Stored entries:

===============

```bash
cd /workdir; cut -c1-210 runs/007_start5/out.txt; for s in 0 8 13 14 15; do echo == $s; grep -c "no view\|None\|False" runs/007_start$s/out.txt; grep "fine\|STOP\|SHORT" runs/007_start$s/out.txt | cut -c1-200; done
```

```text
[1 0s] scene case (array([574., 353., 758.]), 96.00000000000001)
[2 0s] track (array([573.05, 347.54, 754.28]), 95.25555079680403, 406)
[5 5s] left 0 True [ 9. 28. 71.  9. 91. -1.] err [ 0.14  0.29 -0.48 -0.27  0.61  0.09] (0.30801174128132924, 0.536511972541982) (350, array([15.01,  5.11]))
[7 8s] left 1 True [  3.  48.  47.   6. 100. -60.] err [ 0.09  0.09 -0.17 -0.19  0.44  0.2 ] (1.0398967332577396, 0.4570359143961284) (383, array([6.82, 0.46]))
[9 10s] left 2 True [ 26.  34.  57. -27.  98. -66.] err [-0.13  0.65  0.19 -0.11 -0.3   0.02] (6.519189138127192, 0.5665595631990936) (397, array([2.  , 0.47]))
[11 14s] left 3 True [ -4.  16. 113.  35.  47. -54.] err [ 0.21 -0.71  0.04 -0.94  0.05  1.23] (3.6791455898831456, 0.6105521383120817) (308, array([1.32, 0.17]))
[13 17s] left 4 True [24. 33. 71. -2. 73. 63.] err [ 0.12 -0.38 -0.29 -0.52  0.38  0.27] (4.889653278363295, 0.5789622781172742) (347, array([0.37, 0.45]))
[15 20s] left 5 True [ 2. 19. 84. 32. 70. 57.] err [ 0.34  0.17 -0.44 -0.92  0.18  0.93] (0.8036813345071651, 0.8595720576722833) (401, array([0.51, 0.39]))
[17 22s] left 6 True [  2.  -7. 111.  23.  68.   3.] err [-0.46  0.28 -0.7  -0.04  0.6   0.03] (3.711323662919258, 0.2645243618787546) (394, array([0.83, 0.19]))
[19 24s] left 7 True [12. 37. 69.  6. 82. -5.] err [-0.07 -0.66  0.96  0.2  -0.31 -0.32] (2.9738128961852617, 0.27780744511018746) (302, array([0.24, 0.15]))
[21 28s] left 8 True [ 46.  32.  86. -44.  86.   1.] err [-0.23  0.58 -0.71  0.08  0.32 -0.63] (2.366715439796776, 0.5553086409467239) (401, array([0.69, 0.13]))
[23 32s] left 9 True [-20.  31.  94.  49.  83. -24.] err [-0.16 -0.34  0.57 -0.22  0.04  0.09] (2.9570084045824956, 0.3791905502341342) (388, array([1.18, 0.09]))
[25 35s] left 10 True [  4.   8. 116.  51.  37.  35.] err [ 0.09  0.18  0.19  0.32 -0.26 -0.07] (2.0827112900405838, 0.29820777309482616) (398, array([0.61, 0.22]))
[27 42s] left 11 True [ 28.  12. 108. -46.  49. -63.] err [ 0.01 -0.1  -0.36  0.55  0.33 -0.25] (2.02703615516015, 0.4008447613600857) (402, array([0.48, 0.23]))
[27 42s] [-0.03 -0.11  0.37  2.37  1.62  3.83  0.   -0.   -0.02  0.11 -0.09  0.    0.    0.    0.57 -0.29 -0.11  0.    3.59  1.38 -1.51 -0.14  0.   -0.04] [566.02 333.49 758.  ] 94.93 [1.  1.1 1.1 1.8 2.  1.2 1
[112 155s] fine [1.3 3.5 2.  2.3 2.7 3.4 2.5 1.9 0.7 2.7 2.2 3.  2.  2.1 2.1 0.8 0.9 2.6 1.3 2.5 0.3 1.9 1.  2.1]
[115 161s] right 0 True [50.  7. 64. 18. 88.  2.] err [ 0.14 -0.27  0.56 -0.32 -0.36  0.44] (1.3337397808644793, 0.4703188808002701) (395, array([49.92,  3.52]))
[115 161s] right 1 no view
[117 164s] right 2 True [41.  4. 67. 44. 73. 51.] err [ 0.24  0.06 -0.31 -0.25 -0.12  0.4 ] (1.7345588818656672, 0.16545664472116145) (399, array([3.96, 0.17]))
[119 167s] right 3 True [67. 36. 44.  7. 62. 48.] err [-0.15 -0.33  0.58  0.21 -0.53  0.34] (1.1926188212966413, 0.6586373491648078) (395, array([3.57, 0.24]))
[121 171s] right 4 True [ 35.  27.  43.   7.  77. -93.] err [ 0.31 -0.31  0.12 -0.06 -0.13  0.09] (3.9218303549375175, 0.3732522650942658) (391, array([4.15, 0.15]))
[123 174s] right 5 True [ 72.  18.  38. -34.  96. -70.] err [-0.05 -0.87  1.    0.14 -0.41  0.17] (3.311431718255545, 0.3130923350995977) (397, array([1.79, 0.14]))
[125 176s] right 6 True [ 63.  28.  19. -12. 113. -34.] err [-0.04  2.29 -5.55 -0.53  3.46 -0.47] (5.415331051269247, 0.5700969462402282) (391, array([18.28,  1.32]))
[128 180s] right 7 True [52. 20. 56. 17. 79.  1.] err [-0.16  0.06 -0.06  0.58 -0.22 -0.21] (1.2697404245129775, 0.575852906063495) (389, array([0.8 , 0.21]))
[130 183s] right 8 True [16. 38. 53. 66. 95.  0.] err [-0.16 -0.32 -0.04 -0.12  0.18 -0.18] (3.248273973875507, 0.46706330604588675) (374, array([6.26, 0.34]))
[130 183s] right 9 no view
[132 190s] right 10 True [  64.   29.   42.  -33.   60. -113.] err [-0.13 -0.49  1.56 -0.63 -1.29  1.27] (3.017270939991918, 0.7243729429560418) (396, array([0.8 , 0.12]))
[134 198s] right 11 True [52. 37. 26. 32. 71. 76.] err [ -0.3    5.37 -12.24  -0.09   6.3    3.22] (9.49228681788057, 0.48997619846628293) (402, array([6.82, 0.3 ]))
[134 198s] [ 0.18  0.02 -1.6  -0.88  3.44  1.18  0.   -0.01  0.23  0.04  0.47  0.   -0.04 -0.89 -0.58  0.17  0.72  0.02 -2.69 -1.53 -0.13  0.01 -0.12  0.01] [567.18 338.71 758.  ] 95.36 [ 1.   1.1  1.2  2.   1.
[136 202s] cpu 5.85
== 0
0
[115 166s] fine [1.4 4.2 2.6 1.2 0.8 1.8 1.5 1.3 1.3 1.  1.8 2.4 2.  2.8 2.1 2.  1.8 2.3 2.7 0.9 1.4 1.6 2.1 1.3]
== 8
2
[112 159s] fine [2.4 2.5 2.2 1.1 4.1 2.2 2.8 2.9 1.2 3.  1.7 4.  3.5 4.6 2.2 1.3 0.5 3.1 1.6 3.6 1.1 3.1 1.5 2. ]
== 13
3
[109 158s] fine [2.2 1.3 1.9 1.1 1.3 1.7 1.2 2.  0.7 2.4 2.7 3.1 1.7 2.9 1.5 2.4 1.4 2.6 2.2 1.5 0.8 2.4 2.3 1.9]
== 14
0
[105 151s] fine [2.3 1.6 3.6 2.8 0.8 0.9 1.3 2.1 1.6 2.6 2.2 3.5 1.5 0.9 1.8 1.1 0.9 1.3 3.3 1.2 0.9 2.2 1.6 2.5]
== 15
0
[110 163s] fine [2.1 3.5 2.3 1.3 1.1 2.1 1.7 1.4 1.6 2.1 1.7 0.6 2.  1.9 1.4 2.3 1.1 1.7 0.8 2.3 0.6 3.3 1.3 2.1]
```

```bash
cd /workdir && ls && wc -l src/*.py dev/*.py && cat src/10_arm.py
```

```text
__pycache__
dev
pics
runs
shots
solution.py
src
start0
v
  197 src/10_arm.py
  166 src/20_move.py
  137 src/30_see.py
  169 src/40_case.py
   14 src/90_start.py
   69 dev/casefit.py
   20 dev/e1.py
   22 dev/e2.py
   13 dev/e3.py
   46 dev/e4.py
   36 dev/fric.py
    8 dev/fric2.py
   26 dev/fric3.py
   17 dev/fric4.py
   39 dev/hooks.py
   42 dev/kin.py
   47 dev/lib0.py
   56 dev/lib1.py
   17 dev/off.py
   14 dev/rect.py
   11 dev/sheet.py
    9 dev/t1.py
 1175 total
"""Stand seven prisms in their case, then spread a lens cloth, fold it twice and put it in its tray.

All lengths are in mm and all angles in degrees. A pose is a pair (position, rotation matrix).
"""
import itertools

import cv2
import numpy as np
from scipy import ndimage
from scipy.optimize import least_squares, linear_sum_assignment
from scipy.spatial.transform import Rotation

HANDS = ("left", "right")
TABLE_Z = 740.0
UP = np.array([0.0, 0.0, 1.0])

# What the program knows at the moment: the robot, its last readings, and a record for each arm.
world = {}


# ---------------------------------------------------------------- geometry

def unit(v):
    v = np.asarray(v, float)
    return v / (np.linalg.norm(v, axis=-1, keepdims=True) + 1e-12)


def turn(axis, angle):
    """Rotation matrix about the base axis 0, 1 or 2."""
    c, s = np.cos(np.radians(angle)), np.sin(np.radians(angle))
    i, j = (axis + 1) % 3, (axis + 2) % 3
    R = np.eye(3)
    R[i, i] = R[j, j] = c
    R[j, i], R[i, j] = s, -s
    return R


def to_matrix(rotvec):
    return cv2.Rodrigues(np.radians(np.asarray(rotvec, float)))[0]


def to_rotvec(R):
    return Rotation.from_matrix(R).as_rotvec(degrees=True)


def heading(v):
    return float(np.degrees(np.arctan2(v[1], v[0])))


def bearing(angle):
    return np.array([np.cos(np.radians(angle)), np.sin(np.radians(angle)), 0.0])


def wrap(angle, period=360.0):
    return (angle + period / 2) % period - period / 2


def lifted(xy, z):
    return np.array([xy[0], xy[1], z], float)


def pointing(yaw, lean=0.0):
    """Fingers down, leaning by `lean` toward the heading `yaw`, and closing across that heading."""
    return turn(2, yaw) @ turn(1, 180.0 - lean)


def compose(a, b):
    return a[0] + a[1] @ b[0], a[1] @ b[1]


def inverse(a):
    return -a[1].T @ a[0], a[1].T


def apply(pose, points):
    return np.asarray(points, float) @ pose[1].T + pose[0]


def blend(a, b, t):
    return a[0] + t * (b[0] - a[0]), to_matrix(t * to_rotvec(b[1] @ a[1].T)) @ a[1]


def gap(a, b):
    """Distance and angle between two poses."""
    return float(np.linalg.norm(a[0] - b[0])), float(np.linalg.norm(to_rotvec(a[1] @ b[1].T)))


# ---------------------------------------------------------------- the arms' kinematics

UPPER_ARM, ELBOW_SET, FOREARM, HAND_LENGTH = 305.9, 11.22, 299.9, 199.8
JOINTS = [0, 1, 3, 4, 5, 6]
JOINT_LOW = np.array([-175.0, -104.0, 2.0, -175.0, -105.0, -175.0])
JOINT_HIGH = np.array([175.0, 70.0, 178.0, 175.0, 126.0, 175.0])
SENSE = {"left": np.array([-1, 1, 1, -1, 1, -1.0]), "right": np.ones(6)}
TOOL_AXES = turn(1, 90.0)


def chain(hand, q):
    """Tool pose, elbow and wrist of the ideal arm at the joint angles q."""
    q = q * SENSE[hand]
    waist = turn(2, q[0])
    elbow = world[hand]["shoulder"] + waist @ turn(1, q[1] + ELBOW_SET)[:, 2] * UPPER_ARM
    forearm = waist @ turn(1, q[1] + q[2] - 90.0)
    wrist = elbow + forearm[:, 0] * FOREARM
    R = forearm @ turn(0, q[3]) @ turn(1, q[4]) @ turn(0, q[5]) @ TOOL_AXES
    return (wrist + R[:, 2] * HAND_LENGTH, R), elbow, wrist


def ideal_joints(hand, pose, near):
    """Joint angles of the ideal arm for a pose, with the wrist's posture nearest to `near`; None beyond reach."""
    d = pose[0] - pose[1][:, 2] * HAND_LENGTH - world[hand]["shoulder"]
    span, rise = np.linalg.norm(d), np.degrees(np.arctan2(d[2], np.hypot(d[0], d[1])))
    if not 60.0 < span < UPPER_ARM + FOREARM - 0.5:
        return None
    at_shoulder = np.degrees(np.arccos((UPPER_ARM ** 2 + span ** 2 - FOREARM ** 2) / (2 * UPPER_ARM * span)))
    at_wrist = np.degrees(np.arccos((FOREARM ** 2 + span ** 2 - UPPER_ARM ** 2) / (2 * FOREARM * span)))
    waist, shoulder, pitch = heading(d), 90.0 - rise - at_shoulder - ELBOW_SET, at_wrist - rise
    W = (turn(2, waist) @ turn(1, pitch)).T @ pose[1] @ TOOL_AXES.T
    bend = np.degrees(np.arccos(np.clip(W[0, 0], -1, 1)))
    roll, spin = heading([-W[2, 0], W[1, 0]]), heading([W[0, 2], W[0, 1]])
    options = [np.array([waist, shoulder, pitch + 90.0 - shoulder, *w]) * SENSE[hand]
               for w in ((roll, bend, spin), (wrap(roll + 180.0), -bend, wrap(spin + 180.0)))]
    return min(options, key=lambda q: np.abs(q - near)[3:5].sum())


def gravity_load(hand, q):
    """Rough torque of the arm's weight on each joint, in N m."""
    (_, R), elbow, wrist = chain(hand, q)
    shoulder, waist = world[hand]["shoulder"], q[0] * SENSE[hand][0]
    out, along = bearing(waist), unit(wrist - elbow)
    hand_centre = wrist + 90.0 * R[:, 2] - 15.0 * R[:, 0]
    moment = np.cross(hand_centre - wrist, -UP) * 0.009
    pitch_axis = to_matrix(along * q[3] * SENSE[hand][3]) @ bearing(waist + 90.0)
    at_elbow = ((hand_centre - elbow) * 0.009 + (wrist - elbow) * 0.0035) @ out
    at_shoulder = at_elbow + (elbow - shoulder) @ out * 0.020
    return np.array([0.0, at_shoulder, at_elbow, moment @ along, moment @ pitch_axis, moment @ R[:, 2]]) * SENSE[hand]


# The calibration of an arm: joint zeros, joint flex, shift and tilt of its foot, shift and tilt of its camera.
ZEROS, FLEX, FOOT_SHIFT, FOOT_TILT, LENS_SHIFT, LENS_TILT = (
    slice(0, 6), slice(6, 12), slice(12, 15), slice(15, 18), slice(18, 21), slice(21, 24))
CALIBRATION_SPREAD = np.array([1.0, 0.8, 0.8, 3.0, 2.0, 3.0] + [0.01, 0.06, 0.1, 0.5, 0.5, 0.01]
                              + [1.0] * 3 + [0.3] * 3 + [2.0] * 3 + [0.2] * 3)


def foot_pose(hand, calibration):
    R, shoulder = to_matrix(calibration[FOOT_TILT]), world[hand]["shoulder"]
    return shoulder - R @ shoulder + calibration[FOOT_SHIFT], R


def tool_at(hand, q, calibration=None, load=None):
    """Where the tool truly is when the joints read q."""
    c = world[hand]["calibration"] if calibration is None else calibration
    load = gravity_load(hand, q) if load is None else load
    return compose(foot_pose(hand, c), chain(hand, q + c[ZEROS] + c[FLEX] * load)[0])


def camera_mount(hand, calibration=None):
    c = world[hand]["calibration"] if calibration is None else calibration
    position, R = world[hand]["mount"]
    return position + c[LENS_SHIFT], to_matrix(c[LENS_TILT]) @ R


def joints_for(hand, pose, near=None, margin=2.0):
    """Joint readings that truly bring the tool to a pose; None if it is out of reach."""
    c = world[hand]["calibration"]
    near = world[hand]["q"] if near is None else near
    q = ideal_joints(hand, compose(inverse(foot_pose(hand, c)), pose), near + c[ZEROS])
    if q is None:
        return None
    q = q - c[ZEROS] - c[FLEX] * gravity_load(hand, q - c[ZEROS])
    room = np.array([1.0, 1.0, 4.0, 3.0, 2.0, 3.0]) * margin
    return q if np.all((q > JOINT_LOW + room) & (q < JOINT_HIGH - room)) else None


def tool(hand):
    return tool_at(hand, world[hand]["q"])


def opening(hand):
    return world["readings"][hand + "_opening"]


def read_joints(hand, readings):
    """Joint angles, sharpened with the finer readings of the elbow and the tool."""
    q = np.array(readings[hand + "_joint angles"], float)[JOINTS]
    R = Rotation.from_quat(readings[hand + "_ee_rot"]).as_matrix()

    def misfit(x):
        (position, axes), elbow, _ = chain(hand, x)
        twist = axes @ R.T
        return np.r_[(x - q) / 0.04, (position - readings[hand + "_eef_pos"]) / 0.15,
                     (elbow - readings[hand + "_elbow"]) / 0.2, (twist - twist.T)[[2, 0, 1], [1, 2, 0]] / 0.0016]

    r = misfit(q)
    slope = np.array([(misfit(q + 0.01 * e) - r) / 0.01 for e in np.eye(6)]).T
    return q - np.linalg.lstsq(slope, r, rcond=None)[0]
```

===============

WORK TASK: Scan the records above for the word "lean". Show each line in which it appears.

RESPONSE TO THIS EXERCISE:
def pointing(yaw, lean=0.0):
    """Fingers down, leaning by `lean` toward the heading `yaw`, and closing across that heading."""
    return turn(2, yaw) @ turn(1, 180.0 - lean)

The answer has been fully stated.